= Elizabeth Leech =

English pharmacist (d. 1886)

Elizabeth Leech (d. 1886) was an English pharmacist known for her struggle to be admitted to the Pharmaceutical Society of Great Britain.

== Life ==
Her father, Thomas Leech, ran a chemist's shop in Rochdale, Lancashire. She worked there with him for seven years, and then with her brother for six years, and finally on her own for nine years. With the economic downturn of the Lancashire cotton famine in the early 1860s, she had to close her shop, and became compounder and dispenser of prescriptions at the Munster House Lunatic Asylum in Fulham. Over the next two decades, she worked as a chemist and druggist in Worthing and London.
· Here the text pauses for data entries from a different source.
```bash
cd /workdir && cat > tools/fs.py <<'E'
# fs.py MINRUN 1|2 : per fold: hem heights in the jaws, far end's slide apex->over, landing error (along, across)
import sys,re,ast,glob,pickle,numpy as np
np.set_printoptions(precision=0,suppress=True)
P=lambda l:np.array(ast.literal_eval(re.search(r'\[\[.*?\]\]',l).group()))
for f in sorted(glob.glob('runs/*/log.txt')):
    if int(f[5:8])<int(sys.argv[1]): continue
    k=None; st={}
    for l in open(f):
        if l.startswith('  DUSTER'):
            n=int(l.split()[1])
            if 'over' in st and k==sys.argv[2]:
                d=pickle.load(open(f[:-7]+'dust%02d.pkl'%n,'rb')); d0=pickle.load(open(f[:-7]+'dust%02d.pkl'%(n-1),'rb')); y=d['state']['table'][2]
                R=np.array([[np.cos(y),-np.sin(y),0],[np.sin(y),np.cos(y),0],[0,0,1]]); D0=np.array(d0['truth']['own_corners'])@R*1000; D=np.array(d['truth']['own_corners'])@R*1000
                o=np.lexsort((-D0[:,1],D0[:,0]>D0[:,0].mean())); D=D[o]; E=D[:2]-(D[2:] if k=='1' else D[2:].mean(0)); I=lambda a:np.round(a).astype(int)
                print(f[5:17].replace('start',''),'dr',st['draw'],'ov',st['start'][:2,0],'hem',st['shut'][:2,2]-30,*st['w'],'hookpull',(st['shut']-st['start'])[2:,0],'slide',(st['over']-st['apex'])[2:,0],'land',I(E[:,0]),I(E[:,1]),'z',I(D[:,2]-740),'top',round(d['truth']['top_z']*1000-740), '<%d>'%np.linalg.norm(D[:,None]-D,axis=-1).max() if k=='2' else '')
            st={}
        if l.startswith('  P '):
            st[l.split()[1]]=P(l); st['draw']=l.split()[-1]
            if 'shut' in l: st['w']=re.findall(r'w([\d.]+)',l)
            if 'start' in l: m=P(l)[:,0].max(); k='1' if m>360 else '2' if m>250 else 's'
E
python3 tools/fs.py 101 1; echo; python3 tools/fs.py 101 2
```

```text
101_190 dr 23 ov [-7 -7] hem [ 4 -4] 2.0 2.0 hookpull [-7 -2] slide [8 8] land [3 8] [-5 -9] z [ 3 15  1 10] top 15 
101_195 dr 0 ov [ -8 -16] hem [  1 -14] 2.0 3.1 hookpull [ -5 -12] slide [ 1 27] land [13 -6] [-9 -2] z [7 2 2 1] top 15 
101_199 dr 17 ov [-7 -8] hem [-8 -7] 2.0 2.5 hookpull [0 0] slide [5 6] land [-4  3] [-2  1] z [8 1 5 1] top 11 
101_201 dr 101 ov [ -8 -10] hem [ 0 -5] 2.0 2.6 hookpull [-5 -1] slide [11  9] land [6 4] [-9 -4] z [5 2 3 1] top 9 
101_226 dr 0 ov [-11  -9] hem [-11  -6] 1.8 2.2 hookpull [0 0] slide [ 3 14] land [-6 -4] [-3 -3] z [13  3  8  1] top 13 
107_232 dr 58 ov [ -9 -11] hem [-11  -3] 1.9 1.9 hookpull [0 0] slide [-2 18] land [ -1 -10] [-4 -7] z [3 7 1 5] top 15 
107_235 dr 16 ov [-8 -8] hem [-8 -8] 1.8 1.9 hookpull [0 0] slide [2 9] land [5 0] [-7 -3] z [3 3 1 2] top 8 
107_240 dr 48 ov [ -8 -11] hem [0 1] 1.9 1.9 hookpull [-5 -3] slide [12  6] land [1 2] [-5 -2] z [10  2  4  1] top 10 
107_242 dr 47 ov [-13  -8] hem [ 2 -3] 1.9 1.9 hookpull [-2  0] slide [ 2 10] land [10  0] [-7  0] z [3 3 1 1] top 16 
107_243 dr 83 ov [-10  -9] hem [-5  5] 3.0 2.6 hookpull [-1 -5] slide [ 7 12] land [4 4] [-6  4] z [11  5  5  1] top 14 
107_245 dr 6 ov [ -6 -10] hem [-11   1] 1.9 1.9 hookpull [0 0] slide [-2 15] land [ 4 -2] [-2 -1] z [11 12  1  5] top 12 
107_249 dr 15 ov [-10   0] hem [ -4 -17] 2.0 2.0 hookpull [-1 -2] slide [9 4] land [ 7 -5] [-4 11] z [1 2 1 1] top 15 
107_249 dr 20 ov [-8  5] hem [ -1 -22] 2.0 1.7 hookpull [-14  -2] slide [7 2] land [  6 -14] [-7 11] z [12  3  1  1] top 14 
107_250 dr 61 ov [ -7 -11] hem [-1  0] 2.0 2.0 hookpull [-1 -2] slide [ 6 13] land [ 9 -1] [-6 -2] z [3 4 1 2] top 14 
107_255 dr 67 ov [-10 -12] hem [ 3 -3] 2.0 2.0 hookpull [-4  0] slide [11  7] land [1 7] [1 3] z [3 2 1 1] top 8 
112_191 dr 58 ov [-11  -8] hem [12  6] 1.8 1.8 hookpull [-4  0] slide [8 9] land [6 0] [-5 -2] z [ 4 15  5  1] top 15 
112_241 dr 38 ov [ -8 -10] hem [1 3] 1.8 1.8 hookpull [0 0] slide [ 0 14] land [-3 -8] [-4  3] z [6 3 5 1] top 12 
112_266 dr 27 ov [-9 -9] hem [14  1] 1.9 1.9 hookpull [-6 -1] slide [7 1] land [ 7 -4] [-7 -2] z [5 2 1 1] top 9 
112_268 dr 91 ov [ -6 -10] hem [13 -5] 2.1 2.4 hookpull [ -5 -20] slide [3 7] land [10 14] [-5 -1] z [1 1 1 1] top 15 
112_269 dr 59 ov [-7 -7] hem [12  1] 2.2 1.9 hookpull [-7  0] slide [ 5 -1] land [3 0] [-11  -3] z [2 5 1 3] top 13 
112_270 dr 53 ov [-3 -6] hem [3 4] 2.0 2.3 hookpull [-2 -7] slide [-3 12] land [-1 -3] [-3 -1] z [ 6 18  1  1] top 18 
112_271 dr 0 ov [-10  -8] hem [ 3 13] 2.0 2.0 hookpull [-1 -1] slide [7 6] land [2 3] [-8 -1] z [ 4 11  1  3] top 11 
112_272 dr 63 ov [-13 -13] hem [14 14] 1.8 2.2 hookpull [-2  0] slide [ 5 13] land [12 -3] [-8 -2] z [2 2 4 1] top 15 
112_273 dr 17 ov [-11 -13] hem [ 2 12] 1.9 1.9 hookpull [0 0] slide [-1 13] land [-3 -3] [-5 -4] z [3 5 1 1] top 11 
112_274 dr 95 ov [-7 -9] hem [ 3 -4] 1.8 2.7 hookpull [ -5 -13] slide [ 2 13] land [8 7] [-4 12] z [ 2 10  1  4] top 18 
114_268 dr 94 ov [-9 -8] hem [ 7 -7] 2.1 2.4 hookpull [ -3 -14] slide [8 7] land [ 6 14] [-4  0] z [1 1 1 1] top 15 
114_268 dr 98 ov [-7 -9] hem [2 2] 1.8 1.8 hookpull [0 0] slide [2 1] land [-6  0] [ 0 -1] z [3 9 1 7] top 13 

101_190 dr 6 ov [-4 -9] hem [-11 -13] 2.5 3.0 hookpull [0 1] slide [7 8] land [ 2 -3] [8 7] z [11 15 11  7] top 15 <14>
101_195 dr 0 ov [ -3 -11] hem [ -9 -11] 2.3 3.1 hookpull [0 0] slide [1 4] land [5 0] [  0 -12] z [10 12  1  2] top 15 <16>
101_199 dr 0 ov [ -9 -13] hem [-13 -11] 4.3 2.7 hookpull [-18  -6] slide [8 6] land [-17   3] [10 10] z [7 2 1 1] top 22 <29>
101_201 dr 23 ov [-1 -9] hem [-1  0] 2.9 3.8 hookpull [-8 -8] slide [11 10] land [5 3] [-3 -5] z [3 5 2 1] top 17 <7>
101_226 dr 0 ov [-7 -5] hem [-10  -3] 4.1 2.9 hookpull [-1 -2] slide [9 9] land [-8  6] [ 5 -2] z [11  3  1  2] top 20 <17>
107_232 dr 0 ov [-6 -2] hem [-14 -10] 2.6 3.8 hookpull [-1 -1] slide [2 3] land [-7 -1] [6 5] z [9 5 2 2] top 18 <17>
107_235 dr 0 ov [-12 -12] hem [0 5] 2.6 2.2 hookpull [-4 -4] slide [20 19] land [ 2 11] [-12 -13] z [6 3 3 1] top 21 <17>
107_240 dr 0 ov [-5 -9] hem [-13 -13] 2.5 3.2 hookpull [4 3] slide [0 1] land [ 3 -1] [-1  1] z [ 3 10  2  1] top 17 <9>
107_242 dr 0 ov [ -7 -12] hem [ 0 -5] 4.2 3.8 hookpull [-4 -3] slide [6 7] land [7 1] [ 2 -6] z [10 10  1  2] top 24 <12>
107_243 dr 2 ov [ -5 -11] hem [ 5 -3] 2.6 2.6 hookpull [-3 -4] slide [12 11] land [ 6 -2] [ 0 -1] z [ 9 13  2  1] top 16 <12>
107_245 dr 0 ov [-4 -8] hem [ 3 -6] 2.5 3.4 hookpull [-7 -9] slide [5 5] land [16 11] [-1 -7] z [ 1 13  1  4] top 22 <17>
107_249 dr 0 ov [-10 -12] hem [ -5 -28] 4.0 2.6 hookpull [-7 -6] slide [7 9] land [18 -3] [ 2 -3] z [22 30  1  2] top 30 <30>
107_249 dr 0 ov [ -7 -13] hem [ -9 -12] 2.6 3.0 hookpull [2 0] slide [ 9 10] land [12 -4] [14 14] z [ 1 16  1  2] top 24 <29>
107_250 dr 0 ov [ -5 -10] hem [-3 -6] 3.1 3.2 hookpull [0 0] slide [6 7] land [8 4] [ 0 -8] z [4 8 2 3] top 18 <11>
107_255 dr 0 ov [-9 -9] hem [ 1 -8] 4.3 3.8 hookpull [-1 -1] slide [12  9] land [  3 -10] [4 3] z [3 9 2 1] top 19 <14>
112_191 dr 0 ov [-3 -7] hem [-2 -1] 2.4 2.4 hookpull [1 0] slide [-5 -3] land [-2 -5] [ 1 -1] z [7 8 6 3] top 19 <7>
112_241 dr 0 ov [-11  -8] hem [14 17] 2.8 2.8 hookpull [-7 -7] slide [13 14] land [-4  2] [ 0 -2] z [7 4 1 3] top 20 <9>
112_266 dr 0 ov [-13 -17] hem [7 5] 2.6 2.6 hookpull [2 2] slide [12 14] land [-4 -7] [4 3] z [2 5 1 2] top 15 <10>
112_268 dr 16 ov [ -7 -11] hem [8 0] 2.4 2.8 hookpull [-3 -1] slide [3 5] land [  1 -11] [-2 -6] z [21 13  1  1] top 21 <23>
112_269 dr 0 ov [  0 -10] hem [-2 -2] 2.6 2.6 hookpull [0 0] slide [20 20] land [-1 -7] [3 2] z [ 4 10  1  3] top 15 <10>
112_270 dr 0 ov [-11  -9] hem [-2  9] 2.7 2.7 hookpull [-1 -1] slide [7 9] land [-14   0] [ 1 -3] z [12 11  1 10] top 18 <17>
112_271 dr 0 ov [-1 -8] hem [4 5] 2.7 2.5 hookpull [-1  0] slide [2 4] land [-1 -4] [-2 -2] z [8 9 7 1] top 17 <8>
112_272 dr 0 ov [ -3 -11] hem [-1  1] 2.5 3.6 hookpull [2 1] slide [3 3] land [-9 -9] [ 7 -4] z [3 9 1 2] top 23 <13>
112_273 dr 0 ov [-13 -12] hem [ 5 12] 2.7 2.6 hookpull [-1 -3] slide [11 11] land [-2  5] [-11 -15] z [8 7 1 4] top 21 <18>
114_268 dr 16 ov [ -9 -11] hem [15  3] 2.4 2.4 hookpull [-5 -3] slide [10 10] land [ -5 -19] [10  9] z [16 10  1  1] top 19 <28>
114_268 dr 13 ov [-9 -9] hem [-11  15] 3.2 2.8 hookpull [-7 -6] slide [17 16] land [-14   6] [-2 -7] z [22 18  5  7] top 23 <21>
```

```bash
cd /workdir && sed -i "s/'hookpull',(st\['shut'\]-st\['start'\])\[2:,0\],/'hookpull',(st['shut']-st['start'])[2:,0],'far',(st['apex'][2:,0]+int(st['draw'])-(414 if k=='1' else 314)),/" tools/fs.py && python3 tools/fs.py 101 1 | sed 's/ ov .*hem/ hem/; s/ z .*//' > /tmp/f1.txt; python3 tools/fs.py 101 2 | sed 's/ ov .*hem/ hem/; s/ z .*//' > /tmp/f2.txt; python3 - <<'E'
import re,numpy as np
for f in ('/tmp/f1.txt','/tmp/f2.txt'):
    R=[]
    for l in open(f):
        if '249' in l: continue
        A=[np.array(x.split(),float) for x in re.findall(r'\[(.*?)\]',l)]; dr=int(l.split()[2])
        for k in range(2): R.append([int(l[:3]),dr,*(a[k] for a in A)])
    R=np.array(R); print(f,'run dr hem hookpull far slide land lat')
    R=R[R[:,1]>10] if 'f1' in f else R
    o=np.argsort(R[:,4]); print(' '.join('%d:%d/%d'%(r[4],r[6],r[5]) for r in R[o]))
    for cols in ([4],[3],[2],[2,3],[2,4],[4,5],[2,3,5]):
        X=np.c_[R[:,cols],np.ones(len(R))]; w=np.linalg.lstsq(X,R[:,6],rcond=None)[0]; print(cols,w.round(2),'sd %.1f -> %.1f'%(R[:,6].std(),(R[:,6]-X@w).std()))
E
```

In 1869, Leech became the first woman to apply for membership of the Pharmaceutical Society, partly in support of her efforts to reopen a shop. She had passed the modified exam introduced by the Pharmacy Act (1868). Her application was supported by Robert Hampson, but was rejected. Two of her further applications were rejected in 1870 and 1872. She objected that she had not been given 'a just reason' for her rejection and that the Society had acted contrary to the Pharmacy Act, which did not specify sex disqualification.

The first women (Rose Coombes Minshull and Isabella Skinner Clarke) were admitted to the Pharmaceutical Society in 1879, and Leech was finally elected a member in 1880.

She died in September 1886 in Wandsworth.